Earworm Psychology Explains Why You're Sick of the Walmart Yodeling Kid
More like earsick blues.
Let’s get one thing clear: The Walmart Yodeling kid is great. Mason Ramsey aka Little Hank, the eleven-year-old Illinoisan who shot to internet stardom after a video of him covering Hank Williams’ “Lovesick Blues” in a Walmart went viral, is a talented, charming individual with a bright musical future ahead of him. But there’s only so much you can hear a song before it starts to drive you nuts.
Have you found yourself constantly mentally yodeling the lilting melody behind “She’ll do me, she’ll do you, she’s got that kinda lovin’”? Or are you stuck on the bluesy lick supporting “I’ve lost my heart it seems, I’ve grown so used to you somehow”? Part of the reason Williams’ 1949 hit has lasted over the decades is because it’s so goshdarn catchy — but according to musicologists, that catchiness can turn it into a hard-to-remove earworm. A Psychology of Aesthetics, Creativity and the Arts paper on the psychology of musical earworms published in 2016 pointed to two major characteristics that all the great offenders share: a “common melodic shape” and an “unusual interval structure.”

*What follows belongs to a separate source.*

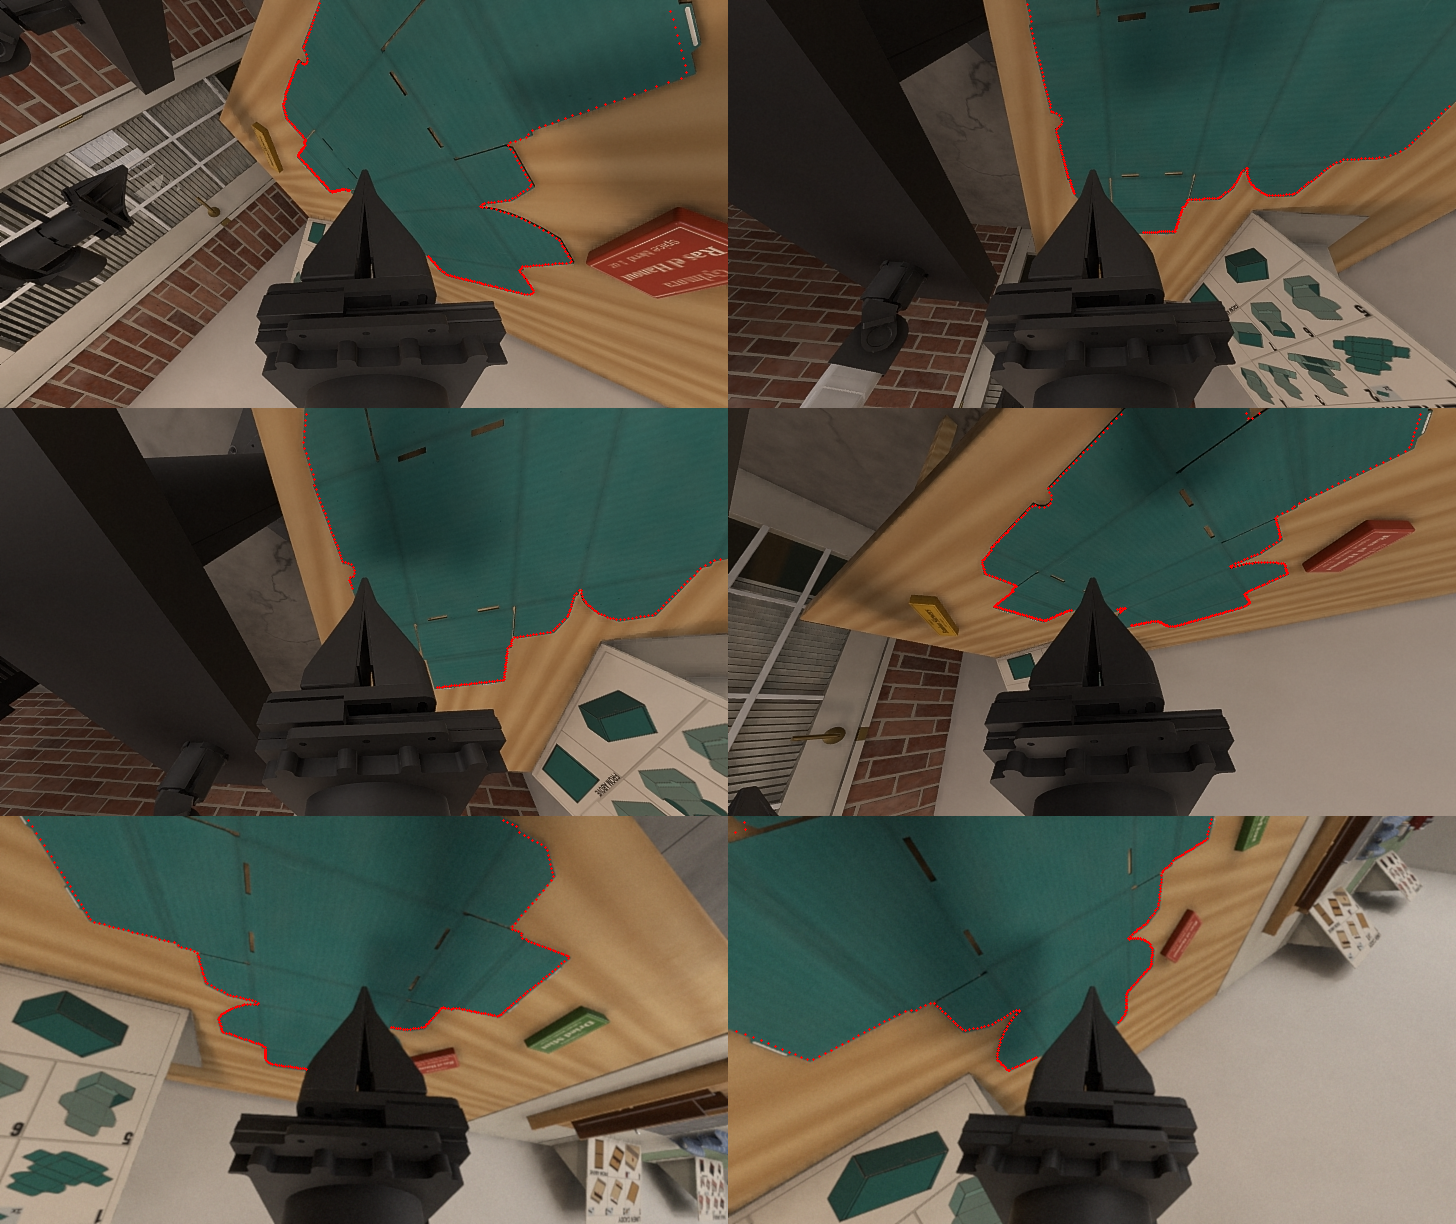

The term “melodic shape,” explained the researchers behind the study on 3,000 European listeners, refers to the rise and fall of a melody in predictable patterns. Nursery rhymes have common, predictable melodic shapes — think of “Ring Around the Rosy,” with its simple, repetitive ups and downs; a more complicated melody, for contrast, would be literally any song by Björk. “Lovesick Blues” is crammed full of short musical phrases with predictable hills and rises — just listen to Little Hank yodel the hell out of “all I do is sit and si-i-i-igh” — making it far more like the former type of song.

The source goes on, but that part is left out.